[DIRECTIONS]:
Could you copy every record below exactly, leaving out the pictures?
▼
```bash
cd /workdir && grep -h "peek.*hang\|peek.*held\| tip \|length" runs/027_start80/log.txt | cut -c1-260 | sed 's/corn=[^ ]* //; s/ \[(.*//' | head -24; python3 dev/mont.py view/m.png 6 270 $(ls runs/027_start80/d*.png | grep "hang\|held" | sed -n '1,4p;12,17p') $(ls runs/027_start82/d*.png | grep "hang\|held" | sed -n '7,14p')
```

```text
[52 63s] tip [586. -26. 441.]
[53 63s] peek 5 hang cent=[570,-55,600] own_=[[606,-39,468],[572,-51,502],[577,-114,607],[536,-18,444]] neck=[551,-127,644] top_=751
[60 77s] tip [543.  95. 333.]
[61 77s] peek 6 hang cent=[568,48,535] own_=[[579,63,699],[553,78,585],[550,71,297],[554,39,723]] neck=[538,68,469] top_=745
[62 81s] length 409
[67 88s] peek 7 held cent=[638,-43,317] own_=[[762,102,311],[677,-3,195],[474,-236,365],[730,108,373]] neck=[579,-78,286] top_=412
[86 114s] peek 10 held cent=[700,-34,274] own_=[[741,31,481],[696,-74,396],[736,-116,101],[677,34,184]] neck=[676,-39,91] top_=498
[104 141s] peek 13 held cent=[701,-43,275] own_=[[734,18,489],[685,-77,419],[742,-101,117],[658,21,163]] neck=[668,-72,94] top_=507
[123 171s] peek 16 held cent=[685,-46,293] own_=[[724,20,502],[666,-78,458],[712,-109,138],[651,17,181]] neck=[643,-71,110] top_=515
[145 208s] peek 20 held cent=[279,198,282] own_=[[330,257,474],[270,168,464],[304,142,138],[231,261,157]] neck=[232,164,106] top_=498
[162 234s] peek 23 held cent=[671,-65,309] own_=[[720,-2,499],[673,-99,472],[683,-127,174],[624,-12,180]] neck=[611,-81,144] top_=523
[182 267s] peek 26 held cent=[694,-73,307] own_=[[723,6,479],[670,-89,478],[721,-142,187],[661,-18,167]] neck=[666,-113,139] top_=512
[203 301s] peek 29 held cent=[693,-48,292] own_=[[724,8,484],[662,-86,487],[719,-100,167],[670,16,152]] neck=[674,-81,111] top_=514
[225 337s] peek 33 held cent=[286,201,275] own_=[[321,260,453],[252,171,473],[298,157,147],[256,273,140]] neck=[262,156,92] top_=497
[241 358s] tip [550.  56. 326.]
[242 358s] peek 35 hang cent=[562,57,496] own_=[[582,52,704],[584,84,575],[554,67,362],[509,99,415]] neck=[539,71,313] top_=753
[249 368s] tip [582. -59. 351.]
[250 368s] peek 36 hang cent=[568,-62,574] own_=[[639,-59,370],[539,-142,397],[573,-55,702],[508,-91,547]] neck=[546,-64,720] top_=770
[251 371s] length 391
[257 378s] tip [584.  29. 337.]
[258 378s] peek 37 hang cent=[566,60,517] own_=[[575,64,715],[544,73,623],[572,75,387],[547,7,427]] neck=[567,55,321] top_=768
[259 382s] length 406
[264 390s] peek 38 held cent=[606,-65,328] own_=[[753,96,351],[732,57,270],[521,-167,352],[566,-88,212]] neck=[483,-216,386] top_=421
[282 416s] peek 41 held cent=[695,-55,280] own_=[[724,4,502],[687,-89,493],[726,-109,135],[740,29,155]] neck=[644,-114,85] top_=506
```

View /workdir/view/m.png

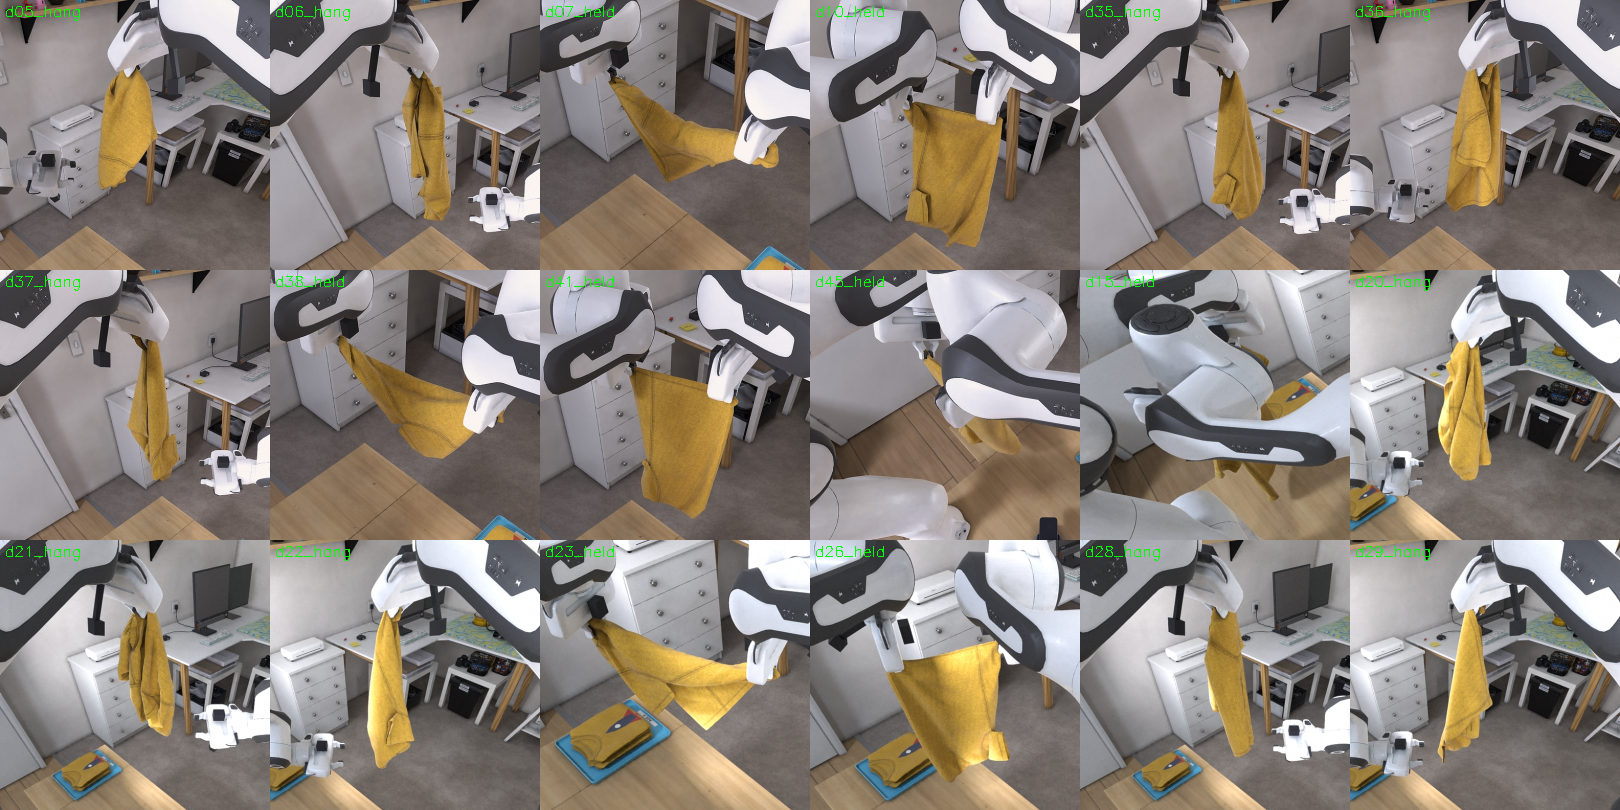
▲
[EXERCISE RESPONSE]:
```bash
cd /workdir && grep -h "peek.*hang\|peek.*held\| tip \|length" runs/027_start80/log.txt | cut -c1-260 | sed 's/corn=[^ ]* //; s/ \[(.*//' | head -24; python3 dev/mont.py view/m.png 6 270 $(ls runs/027_start80/d*.png | grep "hang\|held" | sed -n '1,4p;12,17p') $(ls runs/027_start82/d*.png | grep "hang\|held" | sed -n '7,14p')
```

```text
[52 63s] tip [586. -26. 441.]
[53 63s] peek 5 hang cent=[570,-55,600] own_=[[606,-39,468],[572,-51,502],[577,-114,607],[536,-18,444]] neck=[551,-127,644] top_=751
[60 77s] tip [543.  95. 333.]
[61 77s] peek 6 hang cent=[568,48,535] own_=[[579,63,699],[553,78,585],[550,71,297],[554,39,723]] neck=[538,68,469] top_=745
[62 81s] length 409
[67 88s] peek 7 held cent=[638,-43,317] own_=[[762,102,311],[677,-3,195],[474,-236,365],[730,108,373]] neck=[579,-78,286] top_=412
[86 114s] peek 10 held cent=[700,-34,274] own_=[[741,31,481],[696,-74,396],[736,-116,101],[677,34,184]] neck=[676,-39,91] top_=498
[104 141s] peek 13 held cent=[701,-43,275] own_=[[734,18,489],[685,-77,419],[742,-101,117],[658,21,163]] neck=[668,-72,94] top_=507
[123 171s] peek 16 held cent=[685,-46,293] own_=[[724,20,502],[666,-78,458],[712,-109,138],[651,17,181]] neck=[643,-71,110] top_=515
[145 208s] peek 20 held cent=[279,198,282] own_=[[330,257,474],[270,168,464],[304,142,138],[231,261,157]] neck=[232,164,106] top_=498
[162 234s] peek 23 held cent=[671,-65,309] own_=[[720,-2,499],[673,-99,472],[683,-127,174],[624,-12,180]] neck=[611,-81,144] top_=523
[182 267s] peek 26 held cent=[694,-73,307] own_=[[723,6,479],[670,-89,478],[721,-142,187],[661,-18,167]] neck=[666,-113,139] top_=512
[203 301s] peek 29 held cent=[693,-48,292] own_=[[724,8,484],[662,-86,487],[719,-100,167],[670,16,152]] neck=[674,-81,111] top_=514
[225 337s] peek 33 held cent=[286,201,275] own_=[[321,260,453],[252,171,473],[298,157,147],[256,273,140]] neck=[262,156,92] top_=497
[241 358s] tip [550.  56. 326.]
[242 358s] peek 35 hang cent=[562,57,496] own_=[[582,52,704],[584,84,575],[554,67,362],[509,99,415]] neck=[539,71,313] top_=753
[249 368s] tip [582. -59. 351.]
[250 368s] peek 36 hang cent=[568,-62,574] own_=[[639,-59,370],[539,-142,397],[573,-55,702],[508,-91,547]] neck=[546,-64,720] top_=770
[251 371s] length 391
[257 378s] tip [584.  29. 337.]
[258 378s] peek 37 hang cent=[566,60,517] own_=[[575,64,715],[544,73,623],[572,75,387],[547,7,427]] neck=[567,55,321] top_=768
[259 382s] length 406
[264 390s] peek 38 held cent=[606,-65,328] own_=[[753,96,351],[732,57,270],[521,-167,352],[566,-88,212]] neck=[483,-216,386] top_=421
[282 416s] peek 41 held cent=[695,-55,280] own_=[[724,4,502],[687,-89,493],[726,-109,135],[740,29,155]] neck=[644,-114,85] top_=506
```

View /workdir/view/m.png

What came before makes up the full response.